The parameters: variations, mean and standard deviations of NDVI for four seasons showing that this index are higher spring and summer than autumn and winter when all the vegetation was defoliated. The variations for spring and summer are over 0.6 while for autumn and winter are about 0.3-0.4. The mean for May-August is about 0.2-0.3 while for November-February is 0.05-0.1. These all indicate NDVI has evident seasonal change which is exactly different to NDBI.

3.2. LST relationships to NDBI and NDVI

Figure 7 indicates consistent linear patterns between LST and NDBI for all the seasons, while in Figure 8 the relationship between LST-NDVI is non-linear and strongly affected by season.

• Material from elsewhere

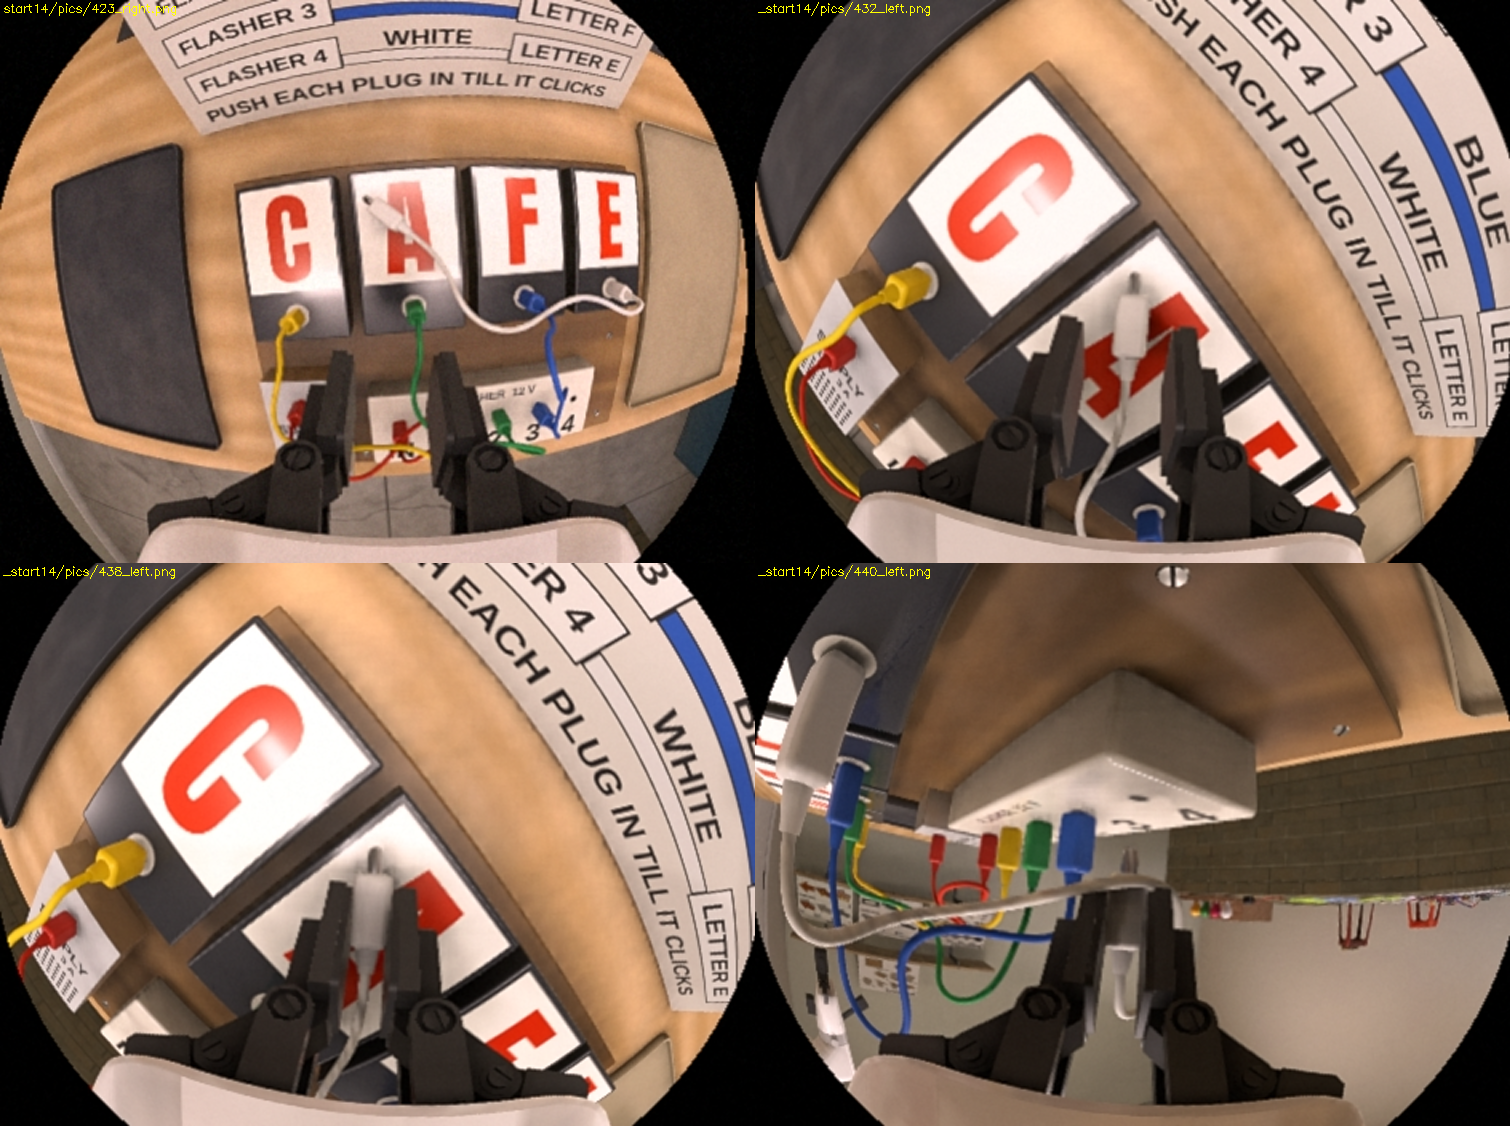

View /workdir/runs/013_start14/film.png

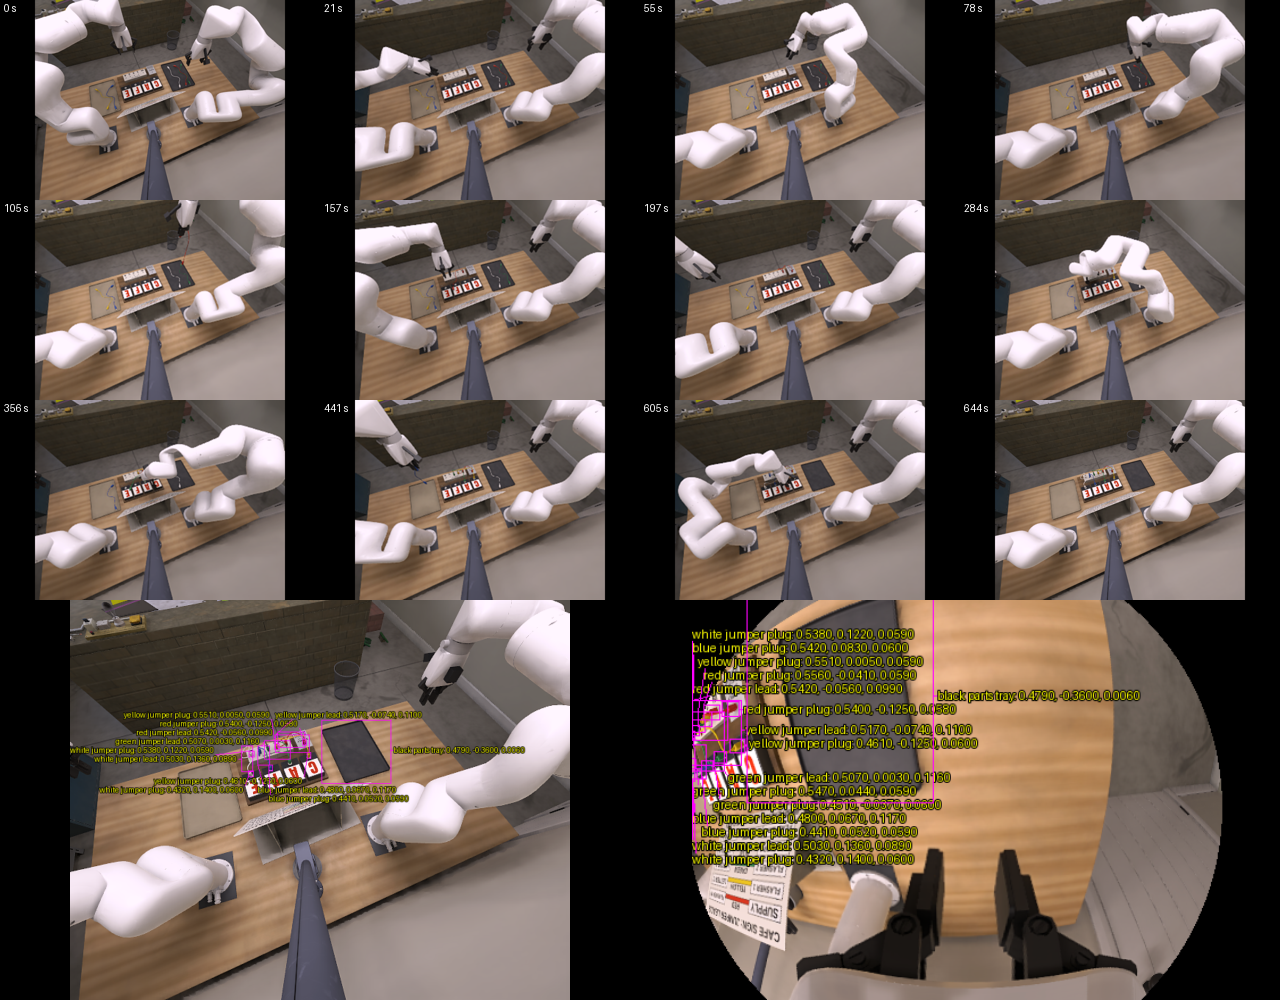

Research over the past two decades, according to Price, has shown that the surface radiant temperature response is determined by both surface vegetation cover and soil water content (Goetz, 1994; Price, 1990). The variation in the pixel temperatures may be mostly explained to built-up site amounts and characteristics since vegetated surfaces vary less in temperature than urban surfaces. Moreover, NDBI is sensitive to the build-up area.

Irregular patterns with NDVI values are shown in the scatter plots for the autumn and winter data. These results indicate that although NDVI may be used for analysis of surface UHI effects during spring and summer. So, NDBI is suitable for LST studies for all the seasons (Gillies et al., 1997).

Fig. 5 Scatter plots of NDBI and LST for four dates

A linear relationship is shown between LST and NDBI for all the four seasons (Fig.7), suggesting the fluctuation in LST can be accounted for very well by NDBI for all seasons.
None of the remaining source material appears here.